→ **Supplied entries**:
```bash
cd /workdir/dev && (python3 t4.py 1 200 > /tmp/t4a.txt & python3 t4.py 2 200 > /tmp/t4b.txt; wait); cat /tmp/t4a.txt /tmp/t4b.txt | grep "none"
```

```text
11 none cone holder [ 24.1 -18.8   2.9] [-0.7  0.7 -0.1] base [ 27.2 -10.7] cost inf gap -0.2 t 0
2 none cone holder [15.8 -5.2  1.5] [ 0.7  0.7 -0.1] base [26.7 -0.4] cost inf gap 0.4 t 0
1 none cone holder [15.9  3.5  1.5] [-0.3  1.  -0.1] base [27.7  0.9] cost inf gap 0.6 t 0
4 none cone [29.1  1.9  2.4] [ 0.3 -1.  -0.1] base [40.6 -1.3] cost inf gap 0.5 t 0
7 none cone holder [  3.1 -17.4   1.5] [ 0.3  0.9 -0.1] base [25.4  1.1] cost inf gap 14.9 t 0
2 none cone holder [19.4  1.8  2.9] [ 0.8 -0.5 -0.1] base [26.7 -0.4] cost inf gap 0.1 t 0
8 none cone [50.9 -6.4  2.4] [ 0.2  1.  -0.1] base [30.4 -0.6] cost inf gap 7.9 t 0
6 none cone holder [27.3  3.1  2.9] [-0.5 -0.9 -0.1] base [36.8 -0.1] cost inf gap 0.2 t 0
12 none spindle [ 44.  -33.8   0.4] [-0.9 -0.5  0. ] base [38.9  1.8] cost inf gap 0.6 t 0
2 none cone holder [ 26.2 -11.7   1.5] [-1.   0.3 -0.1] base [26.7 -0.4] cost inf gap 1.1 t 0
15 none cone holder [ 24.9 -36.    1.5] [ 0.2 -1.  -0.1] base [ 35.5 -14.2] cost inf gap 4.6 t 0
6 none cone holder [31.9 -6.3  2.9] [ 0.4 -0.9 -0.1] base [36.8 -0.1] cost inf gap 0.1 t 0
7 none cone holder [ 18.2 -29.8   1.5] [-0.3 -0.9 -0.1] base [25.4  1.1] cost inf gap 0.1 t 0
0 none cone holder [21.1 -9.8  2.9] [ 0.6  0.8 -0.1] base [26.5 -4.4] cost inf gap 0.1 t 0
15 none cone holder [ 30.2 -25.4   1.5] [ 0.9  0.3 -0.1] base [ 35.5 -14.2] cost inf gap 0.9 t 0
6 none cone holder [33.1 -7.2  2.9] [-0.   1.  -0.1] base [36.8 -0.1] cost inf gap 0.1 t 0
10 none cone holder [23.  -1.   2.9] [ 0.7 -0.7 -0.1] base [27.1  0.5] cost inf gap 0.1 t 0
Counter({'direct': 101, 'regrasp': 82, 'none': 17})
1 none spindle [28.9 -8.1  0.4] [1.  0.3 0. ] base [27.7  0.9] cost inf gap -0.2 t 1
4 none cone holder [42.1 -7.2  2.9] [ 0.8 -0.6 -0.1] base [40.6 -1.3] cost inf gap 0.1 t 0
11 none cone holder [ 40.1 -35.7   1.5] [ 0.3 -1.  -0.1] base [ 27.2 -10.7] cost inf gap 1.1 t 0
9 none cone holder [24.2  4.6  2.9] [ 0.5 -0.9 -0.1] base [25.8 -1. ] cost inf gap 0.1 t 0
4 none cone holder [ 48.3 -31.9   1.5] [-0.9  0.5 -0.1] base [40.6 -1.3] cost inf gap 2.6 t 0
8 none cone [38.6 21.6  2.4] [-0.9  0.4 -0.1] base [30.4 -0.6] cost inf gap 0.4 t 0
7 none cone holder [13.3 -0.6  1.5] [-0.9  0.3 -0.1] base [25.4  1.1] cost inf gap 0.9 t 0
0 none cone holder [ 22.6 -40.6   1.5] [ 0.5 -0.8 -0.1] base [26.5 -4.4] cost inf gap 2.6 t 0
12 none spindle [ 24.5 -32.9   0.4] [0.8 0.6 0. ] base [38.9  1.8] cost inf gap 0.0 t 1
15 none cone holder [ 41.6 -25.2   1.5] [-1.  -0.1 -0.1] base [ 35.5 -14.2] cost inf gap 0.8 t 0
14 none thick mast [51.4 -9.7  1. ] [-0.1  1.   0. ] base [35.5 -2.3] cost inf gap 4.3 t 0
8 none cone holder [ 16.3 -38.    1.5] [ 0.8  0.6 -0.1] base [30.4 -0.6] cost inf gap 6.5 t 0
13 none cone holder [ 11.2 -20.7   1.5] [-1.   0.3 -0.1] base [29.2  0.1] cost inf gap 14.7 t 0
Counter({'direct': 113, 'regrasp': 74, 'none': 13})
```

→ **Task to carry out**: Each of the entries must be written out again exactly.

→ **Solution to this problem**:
```bash
cd /workdir/dev && (python3 t4.py 1 200 > /tmp/t4a.txt & python3 t4.py 2 200 > /tmp/t4b.txt; wait); cat /tmp/t4a.txt /tmp/t4b.txt | grep "none"
```

```text
11 none cone holder [ 24.1 -18.8   2.9] [-0.7  0.7 -0.1] base [ 27.2 -10.7] cost inf gap -0.2 t 0
2 none cone holder [15.8 -5.2  1.5] [ 0.7  0.7 -0.1] base [26.7 -0.4] cost inf gap 0.4 t 0
1 none cone holder [15.9  3.5  1.5] [-0.3  1.  -0.1] base [27.7  0.9] cost inf gap 0.6 t 0
4 none cone [29.1  1.9  2.4] [ 0.3 -1.  -0.1] base [40.6 -1.3] cost inf gap 0.5 t 0
7 none cone holder [  3.1 -17.4   1.5] [ 0.3  0.9 -0.1] base [25.4  1.1] cost inf gap 14.9 t 0
2 none cone holder [19.4  1.8  2.9] [ 0.8 -0.5 -0.1] base [26.7 -0.4] cost inf gap 0.1 t 0
8 none cone [50.9 -6.4  2.4] [ 0.2  1.  -0.1] base [30.4 -0.6] cost inf gap 7.9 t 0
6 none cone holder [27.3  3.1  2.9] [-0.5 -0.9 -0.1] base [36.8 -0.1] cost inf gap 0.2 t 0
12 none spindle [ 44.  -33.8   0.4] [-0.9 -0.5  0. ] base [38.9  1.8] cost inf gap 0.6 t 0
2 none cone holder [ 26.2 -11.7   1.5] [-1.   0.3 -0.1] base [26.7 -0.4] cost inf gap 1.1 t 0
15 none cone holder [ 24.9 -36.    1.5] [ 0.2 -1.  -0.1] base [ 35.5 -14.2] cost inf gap 4.6 t 0
6 none cone holder [31.9 -6.3  2.9] [ 0.4 -0.9 -0.1] base [36.8 -0.1] cost inf gap 0.1 t 0
7 none cone holder [ 18.2 -29.8   1.5] [-0.3 -0.9 -0.1] base [25.4  1.1] cost inf gap 0.1 t 0
0 none cone holder [21.1 -9.8  2.9] [ 0.6  0.8 -0.1] base [26.5 -4.4] cost inf gap 0.1 t 0
15 none cone holder [ 30.2 -25.4   1.5] [ 0.9  0.3 -0.1] base [ 35.5 -14.2] cost inf gap 0.9 t 0
6 none cone holder [33.1 -7.2  2.9] [-0.   1.  -0.1] base [36.8 -0.1] cost inf gap 0.1 t 0
10 none cone holder [23.  -1.   2.9] [ 0.7 -0.7 -0.1] base [27.1  0.5] cost inf gap 0.1 t 0
Counter({'direct': 101, 'regrasp': 82, 'none': 17})
1 none spindle [28.9 -8.1  0.4] [1.  0.3 0. ] base [27.7  0.9] cost inf gap -0.2 t 1
4 none cone holder [42.1 -7.2  2.9] [ 0.8 -0.6 -0.1] base [40.6 -1.3] cost inf gap 0.1 t 0
11 none cone holder [ 40.1 -35.7   1.5] [ 0.3 -1.  -0.1] base [ 27.2 -10.7] cost inf gap 1.1 t 0
9 none cone holder [24.2  4.6  2.9] [ 0.5 -0.9 -0.1] base [25.8 -1. ] cost inf gap 0.1 t 0
4 none cone holder [ 48.3 -31.9   1.5] [-0.9  0.5 -0.1] base [40.6 -1.3] cost inf gap 2.6 t 0
8 none cone [38.6 21.6  2.4] [-0.9  0.4 -0.1] base [30.4 -0.6] cost inf gap 0.4 t 0
7 none cone holder [13.3 -0.6  1.5] [-0.9  0.3 -0.1] base [25.4  1.1] cost inf gap 0.9 t 0
0 none cone holder [ 22.6 -40.6   1.5] [ 0.5 -0.8 -0.1] base [26.5 -4.4] cost inf gap 2.6 t 0
12 none spindle [ 24.5 -32.9   0.4] [0.8 0.6 0. ] base [38.9  1.8] cost inf gap 0.0 t 1
15 none cone holder [ 41.6 -25.2   1.5] [-1.  -0.1 -0.1] base [ 35.5 -14.2] cost inf gap 0.8 t 0
14 none thick mast [51.4 -9.7  1. ] [-0.1  1.   0. ] base [35.5 -2.3] cost inf gap 4.3 t 0
8 none cone holder [ 16.3 -38.    1.5] [ 0.8  0.6 -0.1] base [30.4 -0.6] cost inf gap 6.5 t 0
13 none cone holder [ 11.2 -20.7   1.5] [-1.   0.3 -0.1] base [29.2  0.1] cost inf gap 14.7 t 0
Counter({'direct': 113, 'regrasp': 74, 'none': 13})
```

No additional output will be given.